Судя по всему, последнее Танюшке особенно понравилось — ее слезы высохли, а в глазах возникла этакая признательно-трогательная грустинка, та самая, под впечатлением от которой, я однажды с ней переспал. А ведь я просто использовал заезженный телемагазинный прием: обозначаешь серьезную проблему, потом нагнетаешь, стращаешь, сгущаешь краски, рисуешь смелыми мазками картинку полной безысходности… и неожиданно являешь удивительно простое, но гениальное и недорогое избавление.
Я подошел к женщине сзади, положил руки ей на плечи и по-отечески поцеловал в голову. Она смущенно встала, и тогда я очертил маниакальным взглядом ту воображаемую волнующую линию, которая опускалась по ее спине и обрисовывала лакомый зад. Я обнял ее со спины, прижался к ней, впился губами ей в шею, а мои горячие руки уже ощупывали ее сдобный рельеф: бока, груди и вздутый, обремененный плодом живот. От нее едва уловимо веяло потом, и этот запах меня волновал.

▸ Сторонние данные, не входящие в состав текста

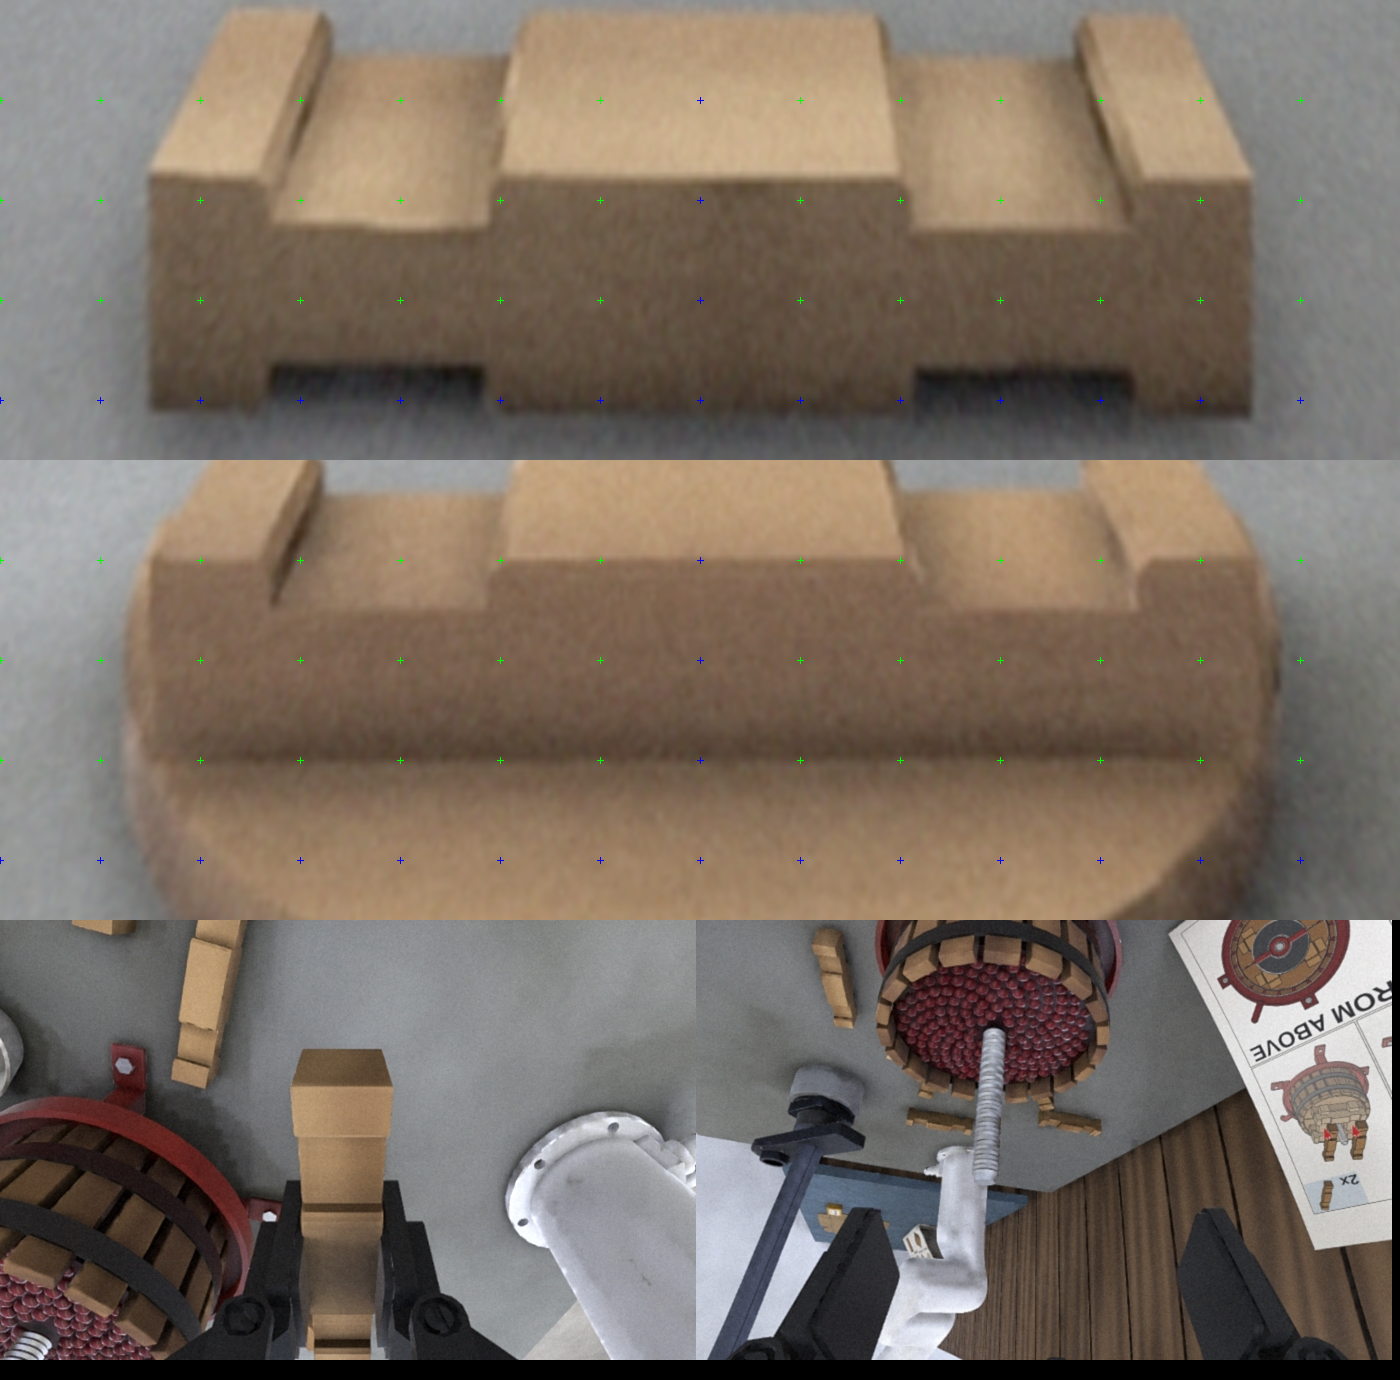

Танюшка повернулась ко мне смущенным лицом.
— Может быть, не надо? — слабовольно предложила она.
— Надо! — безапелляционно отрезал я. — Мы аккуратно… Постой…
Я поспешил запереть дверь и отхлебнул из бутылки коньяка.
Как там у Расторгуева? «Mature pregnant fucked»?
Короче, позвоните по указанному многоканальному телефону и узнайте от наших операторов о дополнительных бонусах!